ATG2A is a large peripheral membrane protein with multiple domains:
- N-terminal region: Contains a putative membrane-binding domain that interacts with the ER
- Central region: Features WD40 repeat-like beta-propeller structures
- C-terminal region: Contains the conserved ATG2 domain essential for autophagosome formation
The protein lacks transmembrane domains but associates peripherally with lipid membranes through amphipathic helices.

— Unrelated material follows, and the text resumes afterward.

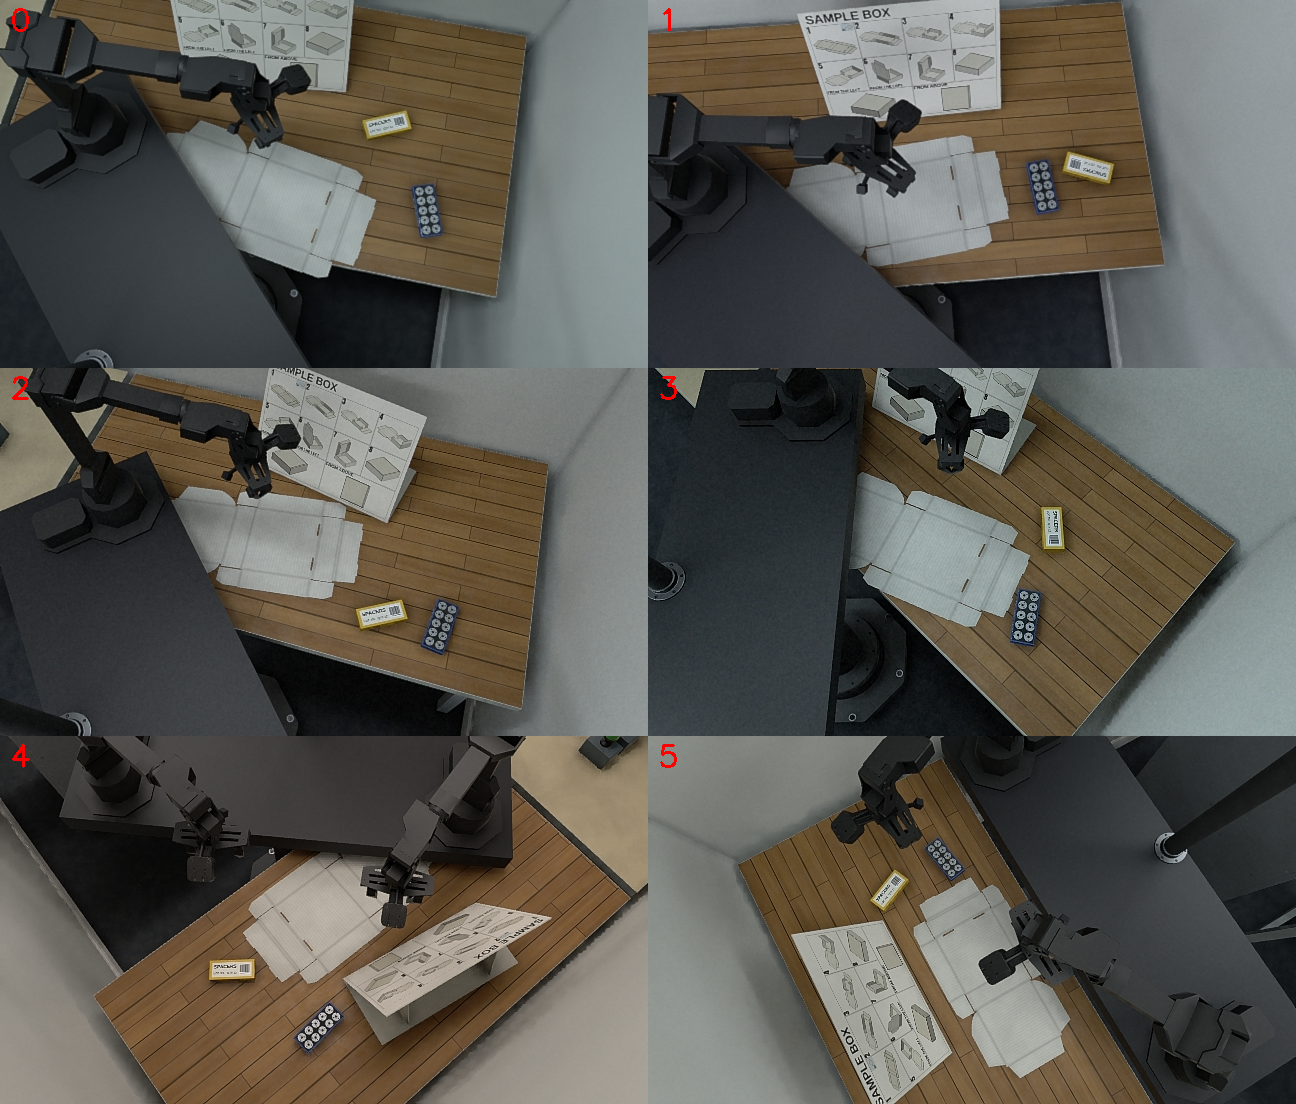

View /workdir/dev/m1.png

ATG2A plays essential roles in neuronal autophagy:
- Autophagosome formation: Acts as a scaffold protein during the initial stages of autophagosome biogenesis
- Lipid droplet metabolism: Regulates lipid droplet mobilization and distribution in neurons
- ER-to-autophagosome lipid transfer: Facilitates membrane expansion of the growing autophagosome
- Neuronal homeostasis: Maintains protein quality control in post-mitotic neurons
In the central nervous system, ATG2A is expressed in neurons and astrocytes, where it supports cellular clearance mechanisms critical for synaptic plasticity and neuronal survival.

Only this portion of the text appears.